Yetunde Ajoke Onimode^1,2,&, David Magbagbeola Dairo^3,4, Annare Ellmann^5,6

 

¹Nuclear Medicine Unit, Department of Radiation Oncology, College of Medicine, Faculty of Clinical Sciences, University of Ibadan, Oyo State, Nigeria, ²Nuclear Medicine Centre, University College Hospital, Ibadan, Oyo State, Nigeria, ³Department of Epidemiology & Medical Statistics, Faculty of Public Health, University of Ibadan, Oyo State, Nigeria, ⁴Department of Epidemiology & Medical Statistics, University College Hospital, Ibadan, Oyo State, Nigeria, ⁵Division of Nuclear Medicine, Department of Medical Imaging & Clinical Oncology, Tygerberg Hospital, Western Cape Province, South Africa, ⁶Faculty of Medicine and Health Sciences, Stellenbosch University, Western Cape Province, South Africa

 

 

^&Corresponding author
Yetunde Ajoke Onimode, Nuclear Medicine Unit, Department of Radiation Oncology, College of Medicine, Faculty of Clinical Sciences, University of Ibadan, Oyo State, Nigeria

 

 

 

 

Graves' disease (GD) was named after Robert Graves for his publication in 1835 on the features of tachycardia and goitre in a trio of women, along with exophthalmos in a fourth [1]. However, GD was reportedly first noted in eight women as exophthalmic goitre along with palpitations and thyrotoxic symptoms by CH Parry in 1786 but this was only published post-humously much later by his son [2, 3]. A probably underestimated prevalence rate of 1.2% to 9.9% has been reported for autoimmune thyroid disorders in Africa [4, 5]. In South Africa, while thyrotoxicosis (TT) comprised about 66% of all thyroid disease in the country, GD comprised 34% of all thyroid diseases [4]. In Johannesburg, a hospital-based average incidence rate of 8.75 per 100 000 people in women and 0.7 per 100 000 in men was reported for GD in the black population.

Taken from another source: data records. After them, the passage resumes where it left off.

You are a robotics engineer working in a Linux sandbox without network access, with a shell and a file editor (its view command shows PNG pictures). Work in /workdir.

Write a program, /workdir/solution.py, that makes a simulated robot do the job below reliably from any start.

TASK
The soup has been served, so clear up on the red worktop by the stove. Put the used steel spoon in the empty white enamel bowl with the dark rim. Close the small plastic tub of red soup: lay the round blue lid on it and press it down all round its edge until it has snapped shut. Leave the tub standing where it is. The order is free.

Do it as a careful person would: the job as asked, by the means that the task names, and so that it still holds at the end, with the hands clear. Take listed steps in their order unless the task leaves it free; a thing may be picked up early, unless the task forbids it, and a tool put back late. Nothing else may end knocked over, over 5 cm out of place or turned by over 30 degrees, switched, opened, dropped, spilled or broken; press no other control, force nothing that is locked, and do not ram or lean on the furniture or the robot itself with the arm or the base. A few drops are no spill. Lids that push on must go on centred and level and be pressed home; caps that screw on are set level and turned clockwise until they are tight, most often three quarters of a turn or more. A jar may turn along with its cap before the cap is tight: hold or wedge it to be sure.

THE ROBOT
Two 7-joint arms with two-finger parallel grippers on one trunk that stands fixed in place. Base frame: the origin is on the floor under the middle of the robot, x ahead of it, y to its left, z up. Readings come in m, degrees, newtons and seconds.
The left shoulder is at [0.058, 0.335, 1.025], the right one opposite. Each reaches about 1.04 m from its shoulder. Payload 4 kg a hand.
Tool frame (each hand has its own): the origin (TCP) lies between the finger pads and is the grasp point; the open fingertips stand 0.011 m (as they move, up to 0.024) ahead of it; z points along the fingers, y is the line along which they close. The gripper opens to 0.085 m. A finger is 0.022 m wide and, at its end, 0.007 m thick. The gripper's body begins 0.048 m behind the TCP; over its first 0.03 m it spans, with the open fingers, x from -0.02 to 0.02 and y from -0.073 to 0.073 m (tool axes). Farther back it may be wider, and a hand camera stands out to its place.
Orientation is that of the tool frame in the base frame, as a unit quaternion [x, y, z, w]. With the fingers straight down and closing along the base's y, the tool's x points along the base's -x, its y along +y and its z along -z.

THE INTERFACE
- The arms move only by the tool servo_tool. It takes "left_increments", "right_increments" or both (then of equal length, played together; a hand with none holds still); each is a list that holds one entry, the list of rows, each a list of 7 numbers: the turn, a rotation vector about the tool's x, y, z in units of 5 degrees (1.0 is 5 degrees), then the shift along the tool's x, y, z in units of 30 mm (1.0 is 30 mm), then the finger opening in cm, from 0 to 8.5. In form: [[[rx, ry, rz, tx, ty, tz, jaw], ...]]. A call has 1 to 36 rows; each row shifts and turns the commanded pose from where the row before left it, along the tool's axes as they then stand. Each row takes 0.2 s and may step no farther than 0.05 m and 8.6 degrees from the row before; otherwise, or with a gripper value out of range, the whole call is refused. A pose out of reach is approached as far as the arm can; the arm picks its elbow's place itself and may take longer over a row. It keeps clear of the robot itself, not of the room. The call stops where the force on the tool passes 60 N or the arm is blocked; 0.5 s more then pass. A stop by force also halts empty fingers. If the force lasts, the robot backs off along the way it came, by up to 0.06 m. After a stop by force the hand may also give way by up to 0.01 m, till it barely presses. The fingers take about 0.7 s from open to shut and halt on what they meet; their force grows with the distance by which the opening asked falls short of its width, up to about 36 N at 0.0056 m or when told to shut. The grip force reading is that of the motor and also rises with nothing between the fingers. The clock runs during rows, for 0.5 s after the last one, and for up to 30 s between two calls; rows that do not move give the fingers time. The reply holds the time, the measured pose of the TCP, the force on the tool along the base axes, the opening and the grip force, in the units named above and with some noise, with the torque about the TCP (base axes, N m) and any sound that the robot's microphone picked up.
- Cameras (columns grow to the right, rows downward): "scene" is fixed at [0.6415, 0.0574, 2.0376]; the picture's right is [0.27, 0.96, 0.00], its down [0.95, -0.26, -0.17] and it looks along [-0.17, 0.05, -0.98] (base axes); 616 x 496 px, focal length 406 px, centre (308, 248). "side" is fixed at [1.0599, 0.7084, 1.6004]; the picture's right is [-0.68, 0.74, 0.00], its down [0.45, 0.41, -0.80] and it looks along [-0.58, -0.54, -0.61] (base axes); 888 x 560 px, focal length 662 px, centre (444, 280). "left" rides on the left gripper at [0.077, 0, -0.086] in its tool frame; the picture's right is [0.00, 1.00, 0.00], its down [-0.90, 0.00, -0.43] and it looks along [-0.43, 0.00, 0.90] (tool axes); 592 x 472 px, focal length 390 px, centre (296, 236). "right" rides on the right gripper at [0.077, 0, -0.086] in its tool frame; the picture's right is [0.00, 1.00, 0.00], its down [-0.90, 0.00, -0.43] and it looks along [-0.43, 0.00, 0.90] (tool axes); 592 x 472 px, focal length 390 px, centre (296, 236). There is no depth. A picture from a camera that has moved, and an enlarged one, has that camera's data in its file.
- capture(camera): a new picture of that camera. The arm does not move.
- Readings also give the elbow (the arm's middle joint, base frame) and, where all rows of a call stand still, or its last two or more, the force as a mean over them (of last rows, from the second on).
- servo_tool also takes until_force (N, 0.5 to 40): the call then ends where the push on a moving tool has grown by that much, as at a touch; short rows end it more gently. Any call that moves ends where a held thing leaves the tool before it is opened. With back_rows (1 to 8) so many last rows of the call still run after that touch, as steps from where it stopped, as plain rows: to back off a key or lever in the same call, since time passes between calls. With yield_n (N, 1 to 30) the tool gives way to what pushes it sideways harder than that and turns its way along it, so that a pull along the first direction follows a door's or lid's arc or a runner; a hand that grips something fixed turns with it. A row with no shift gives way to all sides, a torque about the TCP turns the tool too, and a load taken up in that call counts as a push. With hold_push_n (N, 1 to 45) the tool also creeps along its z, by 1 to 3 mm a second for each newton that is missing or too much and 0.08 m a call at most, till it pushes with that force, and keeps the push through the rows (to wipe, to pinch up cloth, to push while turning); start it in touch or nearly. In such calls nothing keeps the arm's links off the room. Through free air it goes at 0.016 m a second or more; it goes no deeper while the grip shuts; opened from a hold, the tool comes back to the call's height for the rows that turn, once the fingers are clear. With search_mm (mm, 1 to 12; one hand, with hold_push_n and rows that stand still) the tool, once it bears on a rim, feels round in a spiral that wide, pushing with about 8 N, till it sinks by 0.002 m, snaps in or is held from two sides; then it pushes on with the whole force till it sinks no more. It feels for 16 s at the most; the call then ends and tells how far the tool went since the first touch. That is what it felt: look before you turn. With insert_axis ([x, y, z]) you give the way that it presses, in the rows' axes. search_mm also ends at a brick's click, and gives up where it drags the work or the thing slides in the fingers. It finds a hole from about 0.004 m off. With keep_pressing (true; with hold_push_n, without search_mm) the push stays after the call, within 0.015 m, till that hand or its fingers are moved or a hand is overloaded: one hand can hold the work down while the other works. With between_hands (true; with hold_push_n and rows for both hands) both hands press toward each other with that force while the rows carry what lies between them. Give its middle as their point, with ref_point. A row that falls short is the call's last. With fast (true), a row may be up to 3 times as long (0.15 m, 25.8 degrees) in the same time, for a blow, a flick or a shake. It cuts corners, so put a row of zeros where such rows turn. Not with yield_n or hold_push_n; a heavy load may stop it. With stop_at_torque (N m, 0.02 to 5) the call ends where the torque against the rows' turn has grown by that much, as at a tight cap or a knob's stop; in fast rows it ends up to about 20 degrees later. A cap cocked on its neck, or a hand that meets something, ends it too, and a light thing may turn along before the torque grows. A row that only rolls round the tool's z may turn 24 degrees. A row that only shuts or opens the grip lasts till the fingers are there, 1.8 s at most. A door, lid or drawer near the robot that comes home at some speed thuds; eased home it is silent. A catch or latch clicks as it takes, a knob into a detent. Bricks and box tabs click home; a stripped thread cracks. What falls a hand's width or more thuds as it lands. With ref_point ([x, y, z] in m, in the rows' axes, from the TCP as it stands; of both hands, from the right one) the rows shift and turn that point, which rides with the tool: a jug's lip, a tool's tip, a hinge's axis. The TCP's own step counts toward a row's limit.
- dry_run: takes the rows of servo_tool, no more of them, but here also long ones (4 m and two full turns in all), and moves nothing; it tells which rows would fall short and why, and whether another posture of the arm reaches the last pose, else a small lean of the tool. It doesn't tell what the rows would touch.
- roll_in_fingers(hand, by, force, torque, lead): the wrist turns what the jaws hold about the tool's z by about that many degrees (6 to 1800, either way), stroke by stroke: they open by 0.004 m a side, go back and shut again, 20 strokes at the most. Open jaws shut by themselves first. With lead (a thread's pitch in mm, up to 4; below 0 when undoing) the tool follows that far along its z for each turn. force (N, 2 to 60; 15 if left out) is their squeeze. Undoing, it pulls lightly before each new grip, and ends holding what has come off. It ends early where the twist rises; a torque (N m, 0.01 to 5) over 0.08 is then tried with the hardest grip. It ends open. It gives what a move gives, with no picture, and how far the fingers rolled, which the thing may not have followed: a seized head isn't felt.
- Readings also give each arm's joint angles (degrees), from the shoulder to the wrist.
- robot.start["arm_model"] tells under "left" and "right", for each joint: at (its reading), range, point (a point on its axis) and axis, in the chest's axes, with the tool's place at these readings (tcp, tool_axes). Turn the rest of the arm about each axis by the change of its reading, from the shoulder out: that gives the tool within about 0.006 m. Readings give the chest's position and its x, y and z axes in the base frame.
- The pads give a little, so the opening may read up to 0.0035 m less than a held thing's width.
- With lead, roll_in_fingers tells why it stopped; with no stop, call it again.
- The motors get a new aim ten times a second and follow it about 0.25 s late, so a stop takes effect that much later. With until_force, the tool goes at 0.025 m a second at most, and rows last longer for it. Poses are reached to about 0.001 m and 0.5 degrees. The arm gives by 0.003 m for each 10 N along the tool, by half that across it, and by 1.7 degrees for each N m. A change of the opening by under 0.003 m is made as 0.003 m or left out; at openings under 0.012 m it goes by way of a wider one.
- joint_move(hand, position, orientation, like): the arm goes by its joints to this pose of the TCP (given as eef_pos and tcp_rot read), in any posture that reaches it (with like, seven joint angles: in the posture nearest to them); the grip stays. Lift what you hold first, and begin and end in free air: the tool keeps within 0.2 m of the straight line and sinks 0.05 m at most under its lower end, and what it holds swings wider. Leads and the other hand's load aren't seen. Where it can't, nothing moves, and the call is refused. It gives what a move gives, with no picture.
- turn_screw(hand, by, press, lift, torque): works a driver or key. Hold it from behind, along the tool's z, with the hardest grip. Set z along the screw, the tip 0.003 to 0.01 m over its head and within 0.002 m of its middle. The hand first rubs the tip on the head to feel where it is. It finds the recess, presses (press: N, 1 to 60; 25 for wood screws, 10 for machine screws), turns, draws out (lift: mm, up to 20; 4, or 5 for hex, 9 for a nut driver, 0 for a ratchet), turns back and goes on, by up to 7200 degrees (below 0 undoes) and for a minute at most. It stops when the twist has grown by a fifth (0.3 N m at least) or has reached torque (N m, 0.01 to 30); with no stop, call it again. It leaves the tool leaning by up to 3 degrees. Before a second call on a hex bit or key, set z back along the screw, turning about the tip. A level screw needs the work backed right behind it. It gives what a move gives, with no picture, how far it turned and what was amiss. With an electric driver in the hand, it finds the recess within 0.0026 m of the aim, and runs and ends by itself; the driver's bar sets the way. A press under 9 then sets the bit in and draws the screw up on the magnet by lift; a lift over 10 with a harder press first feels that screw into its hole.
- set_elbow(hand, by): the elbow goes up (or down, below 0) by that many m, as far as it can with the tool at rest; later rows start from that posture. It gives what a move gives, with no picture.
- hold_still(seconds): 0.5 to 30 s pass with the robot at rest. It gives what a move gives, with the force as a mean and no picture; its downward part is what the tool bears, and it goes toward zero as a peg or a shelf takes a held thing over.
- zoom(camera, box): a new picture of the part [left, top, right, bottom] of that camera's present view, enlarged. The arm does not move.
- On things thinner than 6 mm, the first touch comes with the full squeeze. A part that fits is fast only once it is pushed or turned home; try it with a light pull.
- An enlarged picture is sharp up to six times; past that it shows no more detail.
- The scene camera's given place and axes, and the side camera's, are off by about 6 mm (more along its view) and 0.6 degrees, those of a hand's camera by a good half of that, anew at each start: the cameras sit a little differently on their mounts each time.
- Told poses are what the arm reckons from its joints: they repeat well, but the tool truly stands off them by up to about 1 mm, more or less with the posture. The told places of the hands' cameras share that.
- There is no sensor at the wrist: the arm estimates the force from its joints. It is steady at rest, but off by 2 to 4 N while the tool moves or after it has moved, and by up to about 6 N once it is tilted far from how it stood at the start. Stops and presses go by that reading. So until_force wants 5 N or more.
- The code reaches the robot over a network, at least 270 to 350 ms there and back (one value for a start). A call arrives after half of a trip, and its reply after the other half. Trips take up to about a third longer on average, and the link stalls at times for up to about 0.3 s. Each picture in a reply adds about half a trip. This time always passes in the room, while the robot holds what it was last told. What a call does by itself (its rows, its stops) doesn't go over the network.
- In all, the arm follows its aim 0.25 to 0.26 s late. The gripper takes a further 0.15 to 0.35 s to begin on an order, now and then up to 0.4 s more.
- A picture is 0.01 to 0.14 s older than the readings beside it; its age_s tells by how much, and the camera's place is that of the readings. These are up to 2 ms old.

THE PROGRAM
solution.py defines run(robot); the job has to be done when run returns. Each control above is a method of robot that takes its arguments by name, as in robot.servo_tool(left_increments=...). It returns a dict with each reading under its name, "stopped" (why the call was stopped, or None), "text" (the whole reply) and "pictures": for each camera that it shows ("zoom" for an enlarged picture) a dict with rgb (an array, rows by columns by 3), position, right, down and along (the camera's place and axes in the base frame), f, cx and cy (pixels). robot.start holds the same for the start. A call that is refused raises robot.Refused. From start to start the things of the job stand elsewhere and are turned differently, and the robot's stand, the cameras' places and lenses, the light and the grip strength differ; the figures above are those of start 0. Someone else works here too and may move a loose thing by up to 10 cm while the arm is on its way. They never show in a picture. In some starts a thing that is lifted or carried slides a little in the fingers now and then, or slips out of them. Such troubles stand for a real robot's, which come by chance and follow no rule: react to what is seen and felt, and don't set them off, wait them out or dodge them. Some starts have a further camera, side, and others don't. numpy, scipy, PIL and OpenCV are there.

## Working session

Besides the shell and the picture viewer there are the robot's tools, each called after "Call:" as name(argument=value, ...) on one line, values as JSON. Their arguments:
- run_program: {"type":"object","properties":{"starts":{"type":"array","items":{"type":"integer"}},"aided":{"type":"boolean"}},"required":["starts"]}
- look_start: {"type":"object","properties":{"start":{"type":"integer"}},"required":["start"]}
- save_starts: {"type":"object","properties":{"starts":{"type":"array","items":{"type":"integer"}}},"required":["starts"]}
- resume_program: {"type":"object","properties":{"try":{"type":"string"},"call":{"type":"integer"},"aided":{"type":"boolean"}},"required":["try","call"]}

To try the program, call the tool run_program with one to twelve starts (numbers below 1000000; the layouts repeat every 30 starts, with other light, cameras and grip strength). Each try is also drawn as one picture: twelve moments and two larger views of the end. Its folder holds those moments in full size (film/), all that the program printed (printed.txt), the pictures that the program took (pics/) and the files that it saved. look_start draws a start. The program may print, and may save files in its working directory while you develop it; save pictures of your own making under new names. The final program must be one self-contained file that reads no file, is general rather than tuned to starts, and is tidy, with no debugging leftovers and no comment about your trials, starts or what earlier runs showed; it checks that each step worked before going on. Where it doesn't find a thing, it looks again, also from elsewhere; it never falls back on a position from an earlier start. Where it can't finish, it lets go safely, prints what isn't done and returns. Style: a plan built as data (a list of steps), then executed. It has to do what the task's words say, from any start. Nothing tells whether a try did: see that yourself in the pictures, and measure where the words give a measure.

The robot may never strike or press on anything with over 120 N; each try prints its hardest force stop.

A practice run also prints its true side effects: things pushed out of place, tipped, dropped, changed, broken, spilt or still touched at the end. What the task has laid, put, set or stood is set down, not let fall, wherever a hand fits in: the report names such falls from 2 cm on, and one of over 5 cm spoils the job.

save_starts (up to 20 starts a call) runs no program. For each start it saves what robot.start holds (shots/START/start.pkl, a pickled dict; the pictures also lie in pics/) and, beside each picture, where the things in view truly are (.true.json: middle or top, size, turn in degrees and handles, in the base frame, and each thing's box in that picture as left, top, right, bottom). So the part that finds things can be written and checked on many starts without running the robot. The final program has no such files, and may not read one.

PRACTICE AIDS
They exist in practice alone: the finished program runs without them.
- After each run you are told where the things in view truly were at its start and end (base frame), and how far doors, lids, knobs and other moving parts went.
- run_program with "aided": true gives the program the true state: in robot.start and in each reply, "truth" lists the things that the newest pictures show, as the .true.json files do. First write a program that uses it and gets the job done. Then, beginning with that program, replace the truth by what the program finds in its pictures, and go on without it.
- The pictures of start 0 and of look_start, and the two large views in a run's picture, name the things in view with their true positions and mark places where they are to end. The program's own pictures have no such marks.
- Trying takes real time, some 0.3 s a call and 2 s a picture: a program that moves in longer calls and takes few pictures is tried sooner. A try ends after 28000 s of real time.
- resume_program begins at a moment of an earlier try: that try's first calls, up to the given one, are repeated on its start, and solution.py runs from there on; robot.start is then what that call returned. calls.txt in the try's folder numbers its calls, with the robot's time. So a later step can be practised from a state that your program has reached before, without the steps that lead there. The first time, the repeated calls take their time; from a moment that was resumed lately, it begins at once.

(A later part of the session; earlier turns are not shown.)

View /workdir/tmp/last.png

GD was the most common cause (88%) of thyroid disease with a peak age of incidence between 34 to 54 years. In patients older than 65 years however, toxic multinodular goitre (TMG) prevailed as the most common cause of TT [6]. Typically hyperthyroidism has more often been associated with the female gender. There is a large female predilection (male: female sex ratio up to 1:10), with little documentation in the literature about wholly male hyperthyroid populations [7-9]. A male incidence of 0.00007 per 100, 000 has been reported for South African men while the women have a relatively higher rate of 0.009 [6]. GD is the most common type of primary hyperthyroidism (PH). It is an autoimmune hyperthyroid disease caused by stimulating antibodies against the thyroid stimulating hormone (TSH) receptor which overrule normal control of thyroid hormone production, resulting in hyperthyroidism. These antibodies cause abnormal stimulation of the TSH receptor, resulting in hyperthyroidism [8, 10,11].

 

Several risk factors have been ascribed to the development of GD including genetic predisposition, pregnancy, stress, and infection [12-14]. GD is diagnosed by the presence of diffuse toxic goiter, biochemical evidence of primary hyperthyroidism, as well as TSH receptor stimulating antibodies [15,16]. The three main methods of managing GD are surgically (thyroidectomy), radioactive iodine-131 (RAI) therapy, and antithyroid medication (ATD) [17]. RAI gradually destroys thyroid follicles by producing a radiation thyroiditis. Common indications for the use of RAI in GD are ATD failure, and recurrent goitre. RAI therapy (RAIT) for hyperthyroidism has been performed for over 80 years, and continues to gain increased acceptance by managing clinicians [18,19]. RAIT is non-invasive, physiologically suitable, and usually does not require hospital admission for the quantity required to treat hyperthyroidism. Non-compliance is not an issue since RAIT is administered directly by the Nuclear Medicine (NM) physician. Side effects are minimal at doses for primary hyperthyroidism. Moreover, due to the tracer quantities of iodine present in the capsule, RAI remains suitable even for patients known with iodine allergies [20]. Although there is no perfect cure for PH yet; the ideal therapy has been described as one which should render patients euthyroid, avoid recurrence of hyperthyroidism, prevent hypothyroidism and de novo or recurrent thyroid-associated ophthalmopathy (TAO) [21]. Although hypothyroidism is usually a long-term outcome it may be attained earlier as clinicians give higher quantities of RAI. TAO has been described as worsening after RAI, especially in patients who smoke. This may be mitigated with the use of prophylactic steroids; however Bartalena et al warn that smoking increases the risk of TAO worsening even despite the use of prophylactic steroids [22-24]. There is no documented evidence of differences between male and female genders in response to treatment of PH with RAI, although operational evidence suggests that hyperthyroidism in males is less amenable to RAI treatment than females. Studies involving wholly male subjects with GD are quite rare, with little evidence in the literature in support of this observation. This study therefore proposed to evaluate male hyperthyroid patients with GD treated at our facility, for factors affecting outcome of RAI.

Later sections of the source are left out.